Mitigare l’effetto dei bias è possibile farlo con questi accorgimenti:

  • Diversità dei dati: I dati utilizzati per addestrare l’IA devono essere rappresentativi e inclusivi. Vanno quindi utilizzate una varietà di fonti di dati che coprano diversi contesti, culture, etnie, generi, ecc. L’obiettivo è ottenere un set di dati bilanciato che rappresenti accuratamente la popolazione.
  • Analisi dei dati: Va effettuata un’analisi approfondita dei dati utilizzati per addestrare l’IA per identificare eventuali bias presenti. Vanno pertanto utilizzate metriche appropriate per valutare la presenza di discriminazioni nel processo di reclutamento.
  • Controllo del contesto: Assicurarsi che il contesto in cui viene utilizzata l’IA per il reclutamento sia controllato e monitorato. Ciò significa che devono essere in considerazione gli effetti indesiderati e le possibili distorsioni che l’IA potrebbe introdurre nel processo decisionale.
  • Revisione umana: Non affidarsi esclusivamente all’IA per prendere decisioni di reclutamento. I risultati dell’IA devono essere considerati come un input, ma una revisione umana è necessaria per valutare i candidati in modo più completo, considerando le competenze, le esperienze e altri fattori pertinenti.
  • Bias-awareness training: Occorre formare gli addetti al reclutamento e gli utenti dell’IA sulle questioni relative ai bias, all’equità e all’inclusione. Sensibilizzarli sulla presenza di bias nell’IA e fornire linee guida per mitigarli.
  • Monitoraggio costante: Monitorare regolarmente l’IA per il reclutamento per identificare e correggere eventuali bias che emergono nel tempo. Effettuare analisi periodiche dei risultati e apportare le modifiche necessarie per mantenere un processo di reclutamento imparziale.
  • Trasparenza: Occorre essere trasparente riguardo all’uso dell’IA nel processo di reclutamento. Comunicare ai candidati il ruolo dell’IA nel processo decisionale e spiegare come vengono gestiti i potenziali bias. Utilizzare un canale per le segnalazioni e i reclami per coloro che ritengono di essere stati soggetti a discriminazioni.

Conclusioni

In conclusione, l’utilizzo di strumenti di Intelligenza Artificiale nel processo di recruiting può offrire numerosi vantaggi, consentendo una valutazione più efficace, efficiente e oggettiva dei candidati. La capacità di automatizzare fasi come lo screening dei curricula, la valutazione delle competenze e le interviste basate sull’IA può ridurre i tempi e migliorare la qualità delle decisioni di assunzione.
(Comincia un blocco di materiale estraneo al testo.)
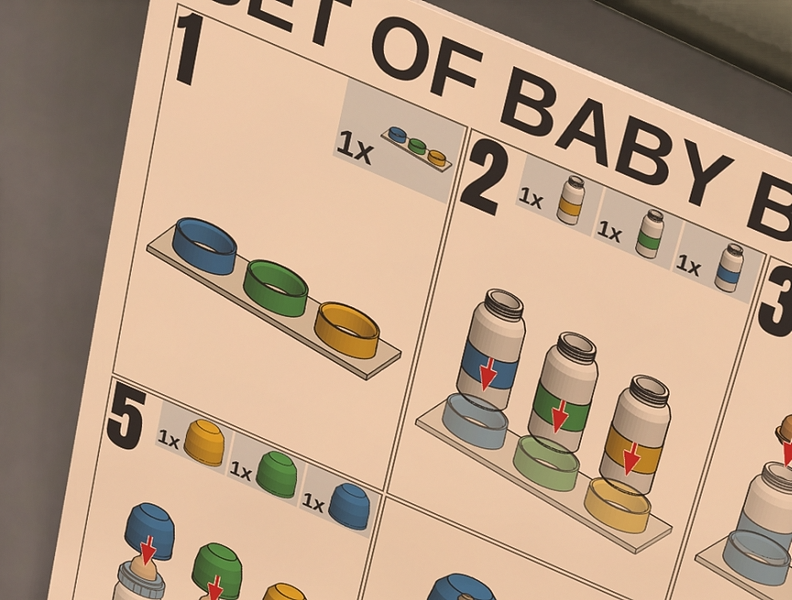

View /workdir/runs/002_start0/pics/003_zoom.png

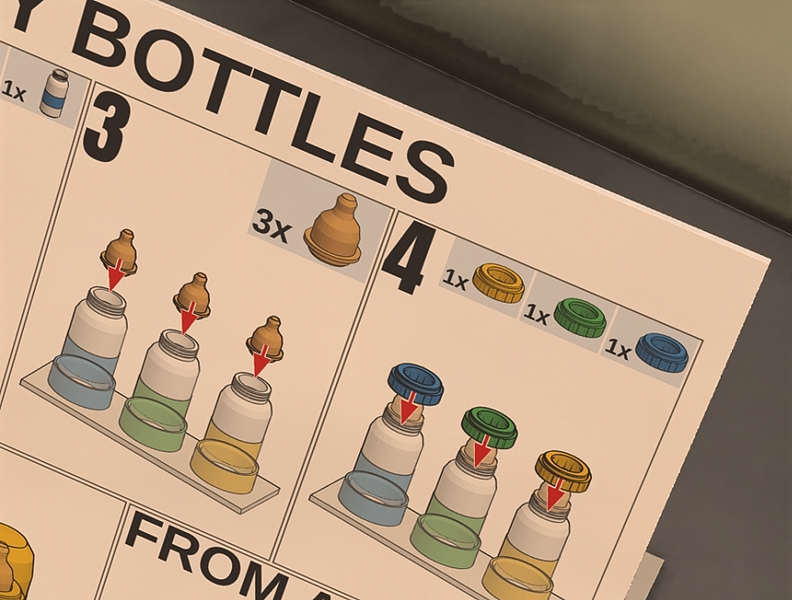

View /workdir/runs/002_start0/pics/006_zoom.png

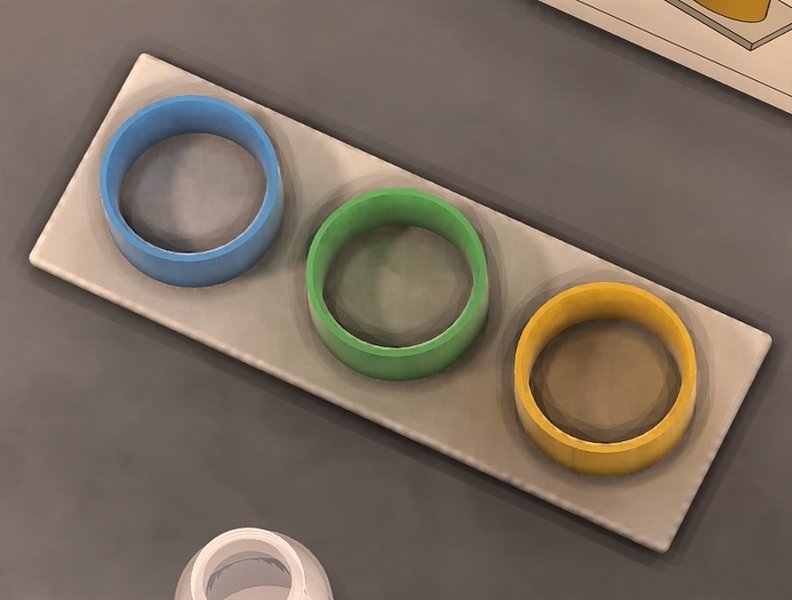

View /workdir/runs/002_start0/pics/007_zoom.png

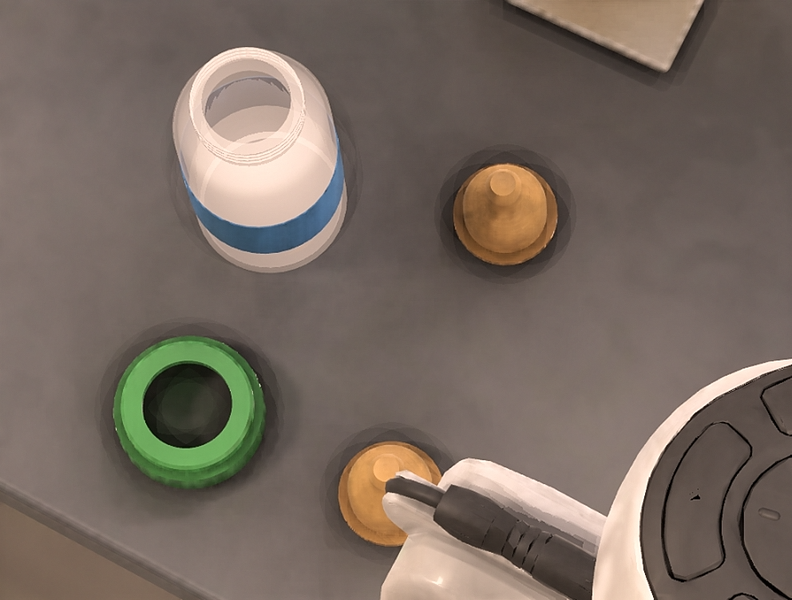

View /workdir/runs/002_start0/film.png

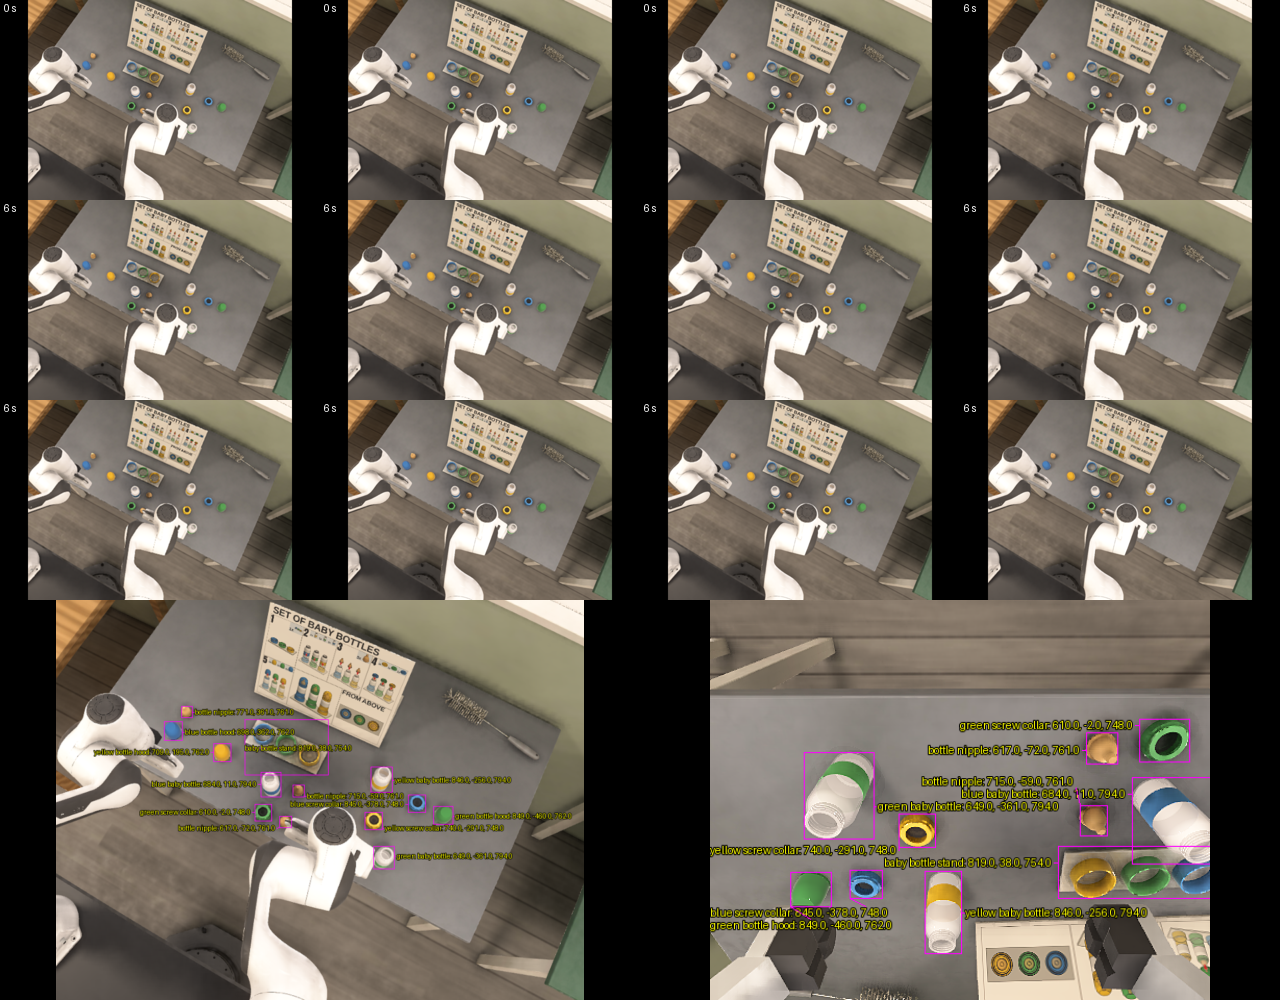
Tuttavia, è importante riconoscere che l’utilizzo di tali strumenti comporta, allo stato attuale, anche dei rischi: l’obiettivo finale dovrebbe essere quello di combinare l’intelligenza artificiale con l’esperienza umana, utilizzando l’IA come strumento di supporto per i recruiter, anziché sostituirli completamente. Solo attraverso un approccio equilibrato e consapevole siamo in grado di ridurre al minimo i rischi derivanti dai bias, sia umani che derivanti da algoritmi I e di sfruttare appieno i benefici dell’IA nel processo di recruiting, garantendo al tempo stesso un processo efficace e imparziale.